Gathering reconciliation data from disparate sources (hundreds at times) and putting it together in a unified format is quite customary and burdensome, too. ReconArt takes that out of the equation by the one-time setup of import templates (out of the box for the most common file types). From that point on, the platform fetches files on a scheduled basis, selects the columns relevant for the matching, and picks only those pieces of information that make a unique identifier for a conclusive match.
Reconciliation is a time sensitive process with a certain rhythm in it. Scheduling allows for a timely execution of each recurring task, whether it is an import, matching, or export in the exact sequence to avoid loops and interruptions. Users can configure status check points to control the progress or identify bottlenecks. Also, system tasks can be arranged in groups with sequences and dependencies.
In ReconArt, user constructed rules play a major role transforming recurring patterns and repetitive manual operations into actionable system tasks. Those involve not only matching, but also data transformation and enrichment, and exceptions labelling. Creating rules is not coding but rather logical formulas in an Excel-like language that can be adopted easily by non-IT staff. Again, to what extend automation rules will be harnessed depends entirely on the user preference: whether a lean approach or all-round system initiated and performed reconciliations.
Level 3: End-to-end automation of reconciliation processes as part of the larger enterprise architecture. Using the API, file transfers, matching, exports and all other key operations can be fully integrated between different systems, with all processes orchestrated from a single location. The completion of one operation triggers another and this cascade significantly reduces processing time lags, alerting about bottlenecks.

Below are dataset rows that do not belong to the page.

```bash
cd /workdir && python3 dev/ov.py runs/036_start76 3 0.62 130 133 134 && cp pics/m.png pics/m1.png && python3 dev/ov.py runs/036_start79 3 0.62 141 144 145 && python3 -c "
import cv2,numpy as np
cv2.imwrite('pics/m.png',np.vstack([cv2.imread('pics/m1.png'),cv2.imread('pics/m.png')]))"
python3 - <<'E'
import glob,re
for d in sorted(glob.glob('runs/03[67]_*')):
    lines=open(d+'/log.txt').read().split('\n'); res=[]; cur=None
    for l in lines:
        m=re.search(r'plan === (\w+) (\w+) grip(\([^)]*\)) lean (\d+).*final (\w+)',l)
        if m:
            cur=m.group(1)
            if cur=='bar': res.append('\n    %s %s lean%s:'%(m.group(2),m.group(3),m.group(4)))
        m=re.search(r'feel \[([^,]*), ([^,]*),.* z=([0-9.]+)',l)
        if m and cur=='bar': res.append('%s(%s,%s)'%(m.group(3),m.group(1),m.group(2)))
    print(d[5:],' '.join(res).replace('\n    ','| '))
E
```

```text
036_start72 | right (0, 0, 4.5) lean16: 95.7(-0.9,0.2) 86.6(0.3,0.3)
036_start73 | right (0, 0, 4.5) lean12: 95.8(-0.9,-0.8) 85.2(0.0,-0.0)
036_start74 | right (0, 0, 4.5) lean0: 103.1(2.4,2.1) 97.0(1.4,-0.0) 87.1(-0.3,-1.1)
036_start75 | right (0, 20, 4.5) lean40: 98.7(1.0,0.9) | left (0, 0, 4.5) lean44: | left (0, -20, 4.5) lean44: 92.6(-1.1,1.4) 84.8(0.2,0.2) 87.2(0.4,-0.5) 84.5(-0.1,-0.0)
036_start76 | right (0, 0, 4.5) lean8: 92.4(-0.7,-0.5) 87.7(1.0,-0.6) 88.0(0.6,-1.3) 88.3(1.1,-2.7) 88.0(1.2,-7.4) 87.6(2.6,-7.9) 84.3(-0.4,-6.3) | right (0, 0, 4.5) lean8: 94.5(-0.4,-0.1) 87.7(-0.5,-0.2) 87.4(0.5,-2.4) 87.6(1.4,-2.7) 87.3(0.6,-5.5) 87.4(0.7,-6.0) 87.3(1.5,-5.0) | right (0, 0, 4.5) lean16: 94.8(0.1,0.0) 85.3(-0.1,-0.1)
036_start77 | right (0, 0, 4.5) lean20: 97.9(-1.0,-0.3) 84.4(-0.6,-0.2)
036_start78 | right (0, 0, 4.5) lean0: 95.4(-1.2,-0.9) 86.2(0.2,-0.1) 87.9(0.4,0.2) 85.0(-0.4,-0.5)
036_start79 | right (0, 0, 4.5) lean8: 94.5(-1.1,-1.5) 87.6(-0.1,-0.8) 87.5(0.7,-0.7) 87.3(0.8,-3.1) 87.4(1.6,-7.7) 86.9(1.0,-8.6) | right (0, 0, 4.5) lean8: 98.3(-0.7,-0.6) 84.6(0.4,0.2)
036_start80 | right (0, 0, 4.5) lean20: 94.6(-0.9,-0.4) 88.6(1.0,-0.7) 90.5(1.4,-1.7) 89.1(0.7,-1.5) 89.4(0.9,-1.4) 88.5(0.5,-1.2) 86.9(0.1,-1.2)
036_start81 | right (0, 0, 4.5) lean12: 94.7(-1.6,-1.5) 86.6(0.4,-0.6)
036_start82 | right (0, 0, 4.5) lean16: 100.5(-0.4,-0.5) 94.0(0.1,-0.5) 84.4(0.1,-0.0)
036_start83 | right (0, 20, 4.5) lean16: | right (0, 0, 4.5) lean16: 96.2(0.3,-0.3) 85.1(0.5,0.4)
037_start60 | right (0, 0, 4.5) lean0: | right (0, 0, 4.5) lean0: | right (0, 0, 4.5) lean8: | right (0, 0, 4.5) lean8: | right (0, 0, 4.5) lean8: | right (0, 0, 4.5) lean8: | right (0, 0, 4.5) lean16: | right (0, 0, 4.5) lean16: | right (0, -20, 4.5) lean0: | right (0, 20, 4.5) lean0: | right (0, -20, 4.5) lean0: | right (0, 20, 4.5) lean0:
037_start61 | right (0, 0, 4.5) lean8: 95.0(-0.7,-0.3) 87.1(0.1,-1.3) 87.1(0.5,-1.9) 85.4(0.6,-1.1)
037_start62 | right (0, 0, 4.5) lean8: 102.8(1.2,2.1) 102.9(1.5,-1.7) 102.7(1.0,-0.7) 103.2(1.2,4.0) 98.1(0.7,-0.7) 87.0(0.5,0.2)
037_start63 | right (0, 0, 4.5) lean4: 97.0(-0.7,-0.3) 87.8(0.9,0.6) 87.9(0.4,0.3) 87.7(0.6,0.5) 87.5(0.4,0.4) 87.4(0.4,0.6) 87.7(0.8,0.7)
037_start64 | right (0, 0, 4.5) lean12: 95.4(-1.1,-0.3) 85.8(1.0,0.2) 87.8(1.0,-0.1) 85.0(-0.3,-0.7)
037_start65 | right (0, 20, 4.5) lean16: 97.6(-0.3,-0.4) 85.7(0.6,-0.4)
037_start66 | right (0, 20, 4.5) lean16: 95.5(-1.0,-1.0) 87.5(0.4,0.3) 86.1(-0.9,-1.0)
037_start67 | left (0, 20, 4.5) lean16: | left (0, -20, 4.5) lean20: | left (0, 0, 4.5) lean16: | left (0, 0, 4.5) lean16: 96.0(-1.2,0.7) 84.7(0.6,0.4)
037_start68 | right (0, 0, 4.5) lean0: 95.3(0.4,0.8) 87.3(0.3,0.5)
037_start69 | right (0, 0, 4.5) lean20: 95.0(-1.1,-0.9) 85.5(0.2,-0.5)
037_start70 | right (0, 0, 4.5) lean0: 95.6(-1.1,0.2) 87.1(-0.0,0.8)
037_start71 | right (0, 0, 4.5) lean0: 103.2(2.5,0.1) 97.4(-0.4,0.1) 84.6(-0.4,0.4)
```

The automation of workflows and role based task management is typically critical for the financial close process. The reconciliation and certification of accounts on at least two approval levels in large dispersed organizations with balance sheets comprising hundreds of accounts requires rigorous time management and near real-time progress tracking. ReconArt makes that effortless. Once the roles, the time frames and the data feeds are put in a template, the platform take over from there. Personalized notifications are triggered to eliminate lags and install check points. The process visibility and predictability improves dramatically as a result.
New horizons
The ultimate automation dream is the human operator issuing simple voice commands which within seconds are executed by the AI with all scenarios taken into consideration and all variables and probabilities calculated. One day technology will eventually catch up on fiction. But today reconcilers need a solution that is capable of doing account reconciliation reliably, cost effectively and in a secure auditable environment.
ReconArt is a fully user-configurable platform that replicates the current process structure in the digital space. That makes the transition from analogue to digital way smoother and much more transparent becoming an essential instrument in the optimization journey. The ReconArt features and controls give a wide array of options to tune the extent of automation – what to be performed by the machine and where human intervention is requisite. Users leverage automation while preserving their autonomy as process designers and owners.